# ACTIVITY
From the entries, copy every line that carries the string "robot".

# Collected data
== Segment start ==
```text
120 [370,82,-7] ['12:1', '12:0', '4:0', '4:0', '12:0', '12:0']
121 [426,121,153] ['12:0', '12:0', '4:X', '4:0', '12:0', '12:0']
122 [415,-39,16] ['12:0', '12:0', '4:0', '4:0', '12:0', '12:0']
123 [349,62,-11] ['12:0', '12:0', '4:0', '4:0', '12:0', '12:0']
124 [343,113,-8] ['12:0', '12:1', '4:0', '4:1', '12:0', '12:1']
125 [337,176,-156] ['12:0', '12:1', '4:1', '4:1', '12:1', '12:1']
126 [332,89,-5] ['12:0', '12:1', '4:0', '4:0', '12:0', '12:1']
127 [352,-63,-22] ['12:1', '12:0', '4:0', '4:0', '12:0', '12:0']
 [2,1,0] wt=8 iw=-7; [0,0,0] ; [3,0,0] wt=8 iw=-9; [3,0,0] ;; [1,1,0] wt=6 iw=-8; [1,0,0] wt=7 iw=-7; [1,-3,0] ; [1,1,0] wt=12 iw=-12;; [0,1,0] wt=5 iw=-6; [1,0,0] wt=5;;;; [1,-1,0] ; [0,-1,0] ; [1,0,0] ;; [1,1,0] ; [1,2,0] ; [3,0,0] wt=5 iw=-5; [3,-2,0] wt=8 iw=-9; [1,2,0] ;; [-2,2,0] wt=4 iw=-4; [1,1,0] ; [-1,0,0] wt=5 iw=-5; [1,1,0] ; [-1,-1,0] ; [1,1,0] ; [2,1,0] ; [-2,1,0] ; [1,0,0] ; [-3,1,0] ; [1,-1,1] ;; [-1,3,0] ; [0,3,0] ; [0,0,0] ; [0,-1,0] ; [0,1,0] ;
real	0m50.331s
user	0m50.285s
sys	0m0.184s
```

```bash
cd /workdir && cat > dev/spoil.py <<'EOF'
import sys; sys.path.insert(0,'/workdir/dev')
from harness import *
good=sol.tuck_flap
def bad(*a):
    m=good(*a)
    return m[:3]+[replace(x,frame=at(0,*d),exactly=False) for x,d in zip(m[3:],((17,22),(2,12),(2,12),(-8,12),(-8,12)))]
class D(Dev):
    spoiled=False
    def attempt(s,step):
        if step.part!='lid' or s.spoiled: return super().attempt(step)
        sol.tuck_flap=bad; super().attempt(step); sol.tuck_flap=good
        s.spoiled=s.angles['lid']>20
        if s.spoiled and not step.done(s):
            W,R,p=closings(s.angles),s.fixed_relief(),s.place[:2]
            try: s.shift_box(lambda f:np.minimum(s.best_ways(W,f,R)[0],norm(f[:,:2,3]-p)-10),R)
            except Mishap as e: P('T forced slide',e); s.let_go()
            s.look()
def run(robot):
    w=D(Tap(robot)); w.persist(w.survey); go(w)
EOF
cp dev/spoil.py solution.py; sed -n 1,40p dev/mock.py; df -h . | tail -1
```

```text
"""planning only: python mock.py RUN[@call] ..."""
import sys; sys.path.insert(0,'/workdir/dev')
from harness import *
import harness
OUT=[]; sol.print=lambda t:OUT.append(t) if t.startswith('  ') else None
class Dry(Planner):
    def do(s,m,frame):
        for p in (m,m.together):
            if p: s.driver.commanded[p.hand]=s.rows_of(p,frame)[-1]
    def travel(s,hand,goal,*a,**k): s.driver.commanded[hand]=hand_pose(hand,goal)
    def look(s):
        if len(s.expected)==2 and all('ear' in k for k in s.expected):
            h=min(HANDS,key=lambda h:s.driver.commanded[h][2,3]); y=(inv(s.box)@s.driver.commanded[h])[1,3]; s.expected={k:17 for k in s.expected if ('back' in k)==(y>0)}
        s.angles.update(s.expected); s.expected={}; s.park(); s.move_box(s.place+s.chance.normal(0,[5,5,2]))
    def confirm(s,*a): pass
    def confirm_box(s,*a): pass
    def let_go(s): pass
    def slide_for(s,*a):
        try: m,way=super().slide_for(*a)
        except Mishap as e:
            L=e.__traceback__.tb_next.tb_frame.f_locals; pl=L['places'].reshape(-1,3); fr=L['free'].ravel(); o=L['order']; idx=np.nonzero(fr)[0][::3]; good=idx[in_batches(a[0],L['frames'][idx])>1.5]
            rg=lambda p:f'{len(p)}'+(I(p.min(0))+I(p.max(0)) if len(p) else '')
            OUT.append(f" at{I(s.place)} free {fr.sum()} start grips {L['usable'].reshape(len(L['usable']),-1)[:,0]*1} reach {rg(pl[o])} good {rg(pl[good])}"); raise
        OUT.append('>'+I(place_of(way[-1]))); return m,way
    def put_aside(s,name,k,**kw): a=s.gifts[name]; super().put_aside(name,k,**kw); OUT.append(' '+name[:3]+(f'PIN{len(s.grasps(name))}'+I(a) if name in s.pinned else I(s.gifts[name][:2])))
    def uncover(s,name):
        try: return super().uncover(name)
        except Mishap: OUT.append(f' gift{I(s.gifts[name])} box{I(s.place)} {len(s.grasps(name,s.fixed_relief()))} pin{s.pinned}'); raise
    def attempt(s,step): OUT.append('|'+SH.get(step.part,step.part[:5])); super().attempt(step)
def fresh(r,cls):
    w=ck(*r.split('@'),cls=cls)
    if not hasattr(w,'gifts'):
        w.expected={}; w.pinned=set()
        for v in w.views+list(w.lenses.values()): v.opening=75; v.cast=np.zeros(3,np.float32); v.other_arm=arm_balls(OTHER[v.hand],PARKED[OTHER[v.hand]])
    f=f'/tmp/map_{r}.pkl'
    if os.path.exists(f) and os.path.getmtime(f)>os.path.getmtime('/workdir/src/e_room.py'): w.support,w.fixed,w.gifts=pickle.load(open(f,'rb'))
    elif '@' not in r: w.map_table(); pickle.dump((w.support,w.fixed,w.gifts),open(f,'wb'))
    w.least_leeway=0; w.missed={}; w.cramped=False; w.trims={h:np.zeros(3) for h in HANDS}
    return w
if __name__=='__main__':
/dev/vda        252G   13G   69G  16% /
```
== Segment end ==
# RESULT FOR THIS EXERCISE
def run(robot):
    w=D(Tap(robot)); w.persist(w.survey); go(w)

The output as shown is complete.